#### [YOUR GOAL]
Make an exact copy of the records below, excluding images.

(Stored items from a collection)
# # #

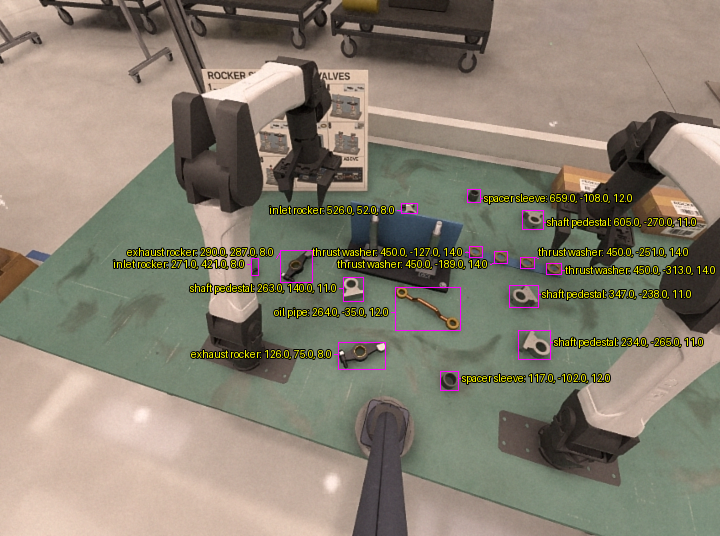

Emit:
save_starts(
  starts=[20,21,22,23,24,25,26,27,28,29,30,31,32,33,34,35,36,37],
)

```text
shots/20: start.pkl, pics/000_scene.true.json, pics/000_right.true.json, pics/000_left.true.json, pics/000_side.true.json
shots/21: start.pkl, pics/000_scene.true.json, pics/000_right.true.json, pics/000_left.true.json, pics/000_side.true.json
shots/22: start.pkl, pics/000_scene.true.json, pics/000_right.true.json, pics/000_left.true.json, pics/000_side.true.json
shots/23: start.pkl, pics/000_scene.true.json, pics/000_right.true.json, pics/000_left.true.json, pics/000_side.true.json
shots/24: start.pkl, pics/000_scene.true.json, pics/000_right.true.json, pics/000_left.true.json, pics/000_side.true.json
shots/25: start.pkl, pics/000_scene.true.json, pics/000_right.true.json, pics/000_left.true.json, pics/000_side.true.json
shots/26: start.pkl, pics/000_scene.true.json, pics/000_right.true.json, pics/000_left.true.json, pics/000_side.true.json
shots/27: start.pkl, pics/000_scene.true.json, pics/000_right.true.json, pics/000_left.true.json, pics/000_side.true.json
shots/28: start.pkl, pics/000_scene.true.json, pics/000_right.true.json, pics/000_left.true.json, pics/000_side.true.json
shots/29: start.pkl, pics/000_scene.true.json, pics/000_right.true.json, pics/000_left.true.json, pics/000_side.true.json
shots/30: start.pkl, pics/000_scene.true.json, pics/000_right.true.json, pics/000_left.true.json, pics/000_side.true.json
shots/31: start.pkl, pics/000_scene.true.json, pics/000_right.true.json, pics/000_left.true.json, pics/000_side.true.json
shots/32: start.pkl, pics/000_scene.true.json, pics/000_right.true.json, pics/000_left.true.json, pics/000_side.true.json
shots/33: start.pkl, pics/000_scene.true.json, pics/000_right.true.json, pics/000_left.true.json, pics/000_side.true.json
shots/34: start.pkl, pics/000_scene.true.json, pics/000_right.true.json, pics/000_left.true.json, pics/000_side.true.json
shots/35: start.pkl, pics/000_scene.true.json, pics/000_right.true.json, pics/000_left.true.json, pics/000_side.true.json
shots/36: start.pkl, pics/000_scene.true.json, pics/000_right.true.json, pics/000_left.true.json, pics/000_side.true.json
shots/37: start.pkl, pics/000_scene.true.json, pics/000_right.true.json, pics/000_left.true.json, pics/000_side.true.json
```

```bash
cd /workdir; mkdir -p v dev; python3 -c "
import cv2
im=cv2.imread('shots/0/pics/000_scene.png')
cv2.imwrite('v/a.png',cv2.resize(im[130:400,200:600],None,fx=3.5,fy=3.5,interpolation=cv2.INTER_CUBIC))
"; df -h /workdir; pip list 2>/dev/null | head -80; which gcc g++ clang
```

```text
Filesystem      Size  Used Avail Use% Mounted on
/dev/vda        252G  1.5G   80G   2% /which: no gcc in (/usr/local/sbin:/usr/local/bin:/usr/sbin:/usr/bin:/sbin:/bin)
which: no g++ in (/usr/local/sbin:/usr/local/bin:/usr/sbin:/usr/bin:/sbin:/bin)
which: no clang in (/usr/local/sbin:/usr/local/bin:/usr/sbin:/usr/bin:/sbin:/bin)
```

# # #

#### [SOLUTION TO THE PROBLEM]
Emit:
save_starts(
  starts=[20,21,22,23,24,25,26,27,28,29,30,31,32,33,34,35,36,37],
)

```text
shots/20: start.pkl, pics/000_scene.true.json, pics/000_right.true.json, pics/000_left.true.json, pics/000_side.true.json
shots/21: start.pkl, pics/000_scene.true.json, pics/000_right.true.json, pics/000_left.true.json, pics/000_side.true.json
shots/22: start.pkl, pics/000_scene.true.json, pics/000_right.true.json, pics/000_left.true.json, pics/000_side.true.json
shots/23: start.pkl, pics/000_scene.true.json, pics/000_right.true.json, pics/000_left.true.json, pics/000_side.true.json
shots/24: start.pkl, pics/000_scene.true.json, pics/000_right.true.json, pics/000_left.true.json, pics/000_side.true.json
shots/25: start.pkl, pics/000_scene.true.json, pics/000_right.true.json, pics/000_left.true.json, pics/000_side.true.json
shots/26: start.pkl, pics/000_scene.true.json, pics/000_right.true.json, pics/000_left.true.json, pics/000_side.true.json
shots/27: start.pkl, pics/000_scene.true.json, pics/000_right.true.json, pics/000_left.true.json, pics/000_side.true.json
shots/28: start.pkl, pics/000_scene.true.json, pics/000_right.true.json, pics/000_left.true.json, pics/000_side.true.json
shots/29: start.pkl, pics/000_scene.true.json, pics/000_right.true.json, pics/000_left.true.json, pics/000_side.true.json
shots/30: start.pkl, pics/000_scene.true.json, pics/000_right.true.json, pics/000_left.true.json, pics/000_side.true.json
shots/31: start.pkl, pics/000_scene.true.json, pics/000_right.true.json, pics/000_left.true.json, pics/000_side.true.json
shots/32: start.pkl, pics/000_scene.true.json, pics/000_right.true.json, pics/000_left.true.json, pics/000_side.true.json
shots/33: start.pkl, pics/000_scene.true.json, pics/000_right.true.json, pics/000_left.true.json, pics/000_side.true.json
shots/34: start.pkl, pics/000_scene.true.json, pics/000_right.true.json, pics/000_left.true.json, pics/000_side.true.json
shots/35: start.pkl, pics/000_scene.true.json, pics/000_right.true.json, pics/000_left.true.json, pics/000_side.true.json
shots/36: start.pkl, pics/000_scene.true.json, pics/000_right.true.json, pics/000_left.true.json, pics/000_side.true.json
shots/37: start.pkl, pics/000_scene.true.json, pics/000_right.true.json, pics/000_left.true.json, pics/000_side.true.json
```

```bash
cd /workdir; mkdir -p v dev; python3 -c "
import cv2
im=cv2.imread('shots/0/pics/000_scene.png')
cv2.imwrite('v/a.png',cv2.resize(im[130:400,200:600],None,fx=3.5,fy=3.5,interpolation=cv2.INTER_CUBIC))
"; df -h /workdir; pip list 2>/dev/null | head -80; which gcc g++ clang
```

```text
Filesystem      Size  Used Avail Use% Mounted on
/dev/vda        252G  1.5G   80G   2% /which: no gcc in (/usr/local/sbin:/usr/local/bin:/usr/sbin:/usr/bin:/sbin:/bin)
which: no g++ in (/usr/local/sbin:/usr/local/bin:/usr/sbin:/usr/bin:/sbin:/bin)
which: no clang in (/usr/local/sbin:/usr/local/bin:/usr/sbin:/usr/bin:/sbin:/bin)
```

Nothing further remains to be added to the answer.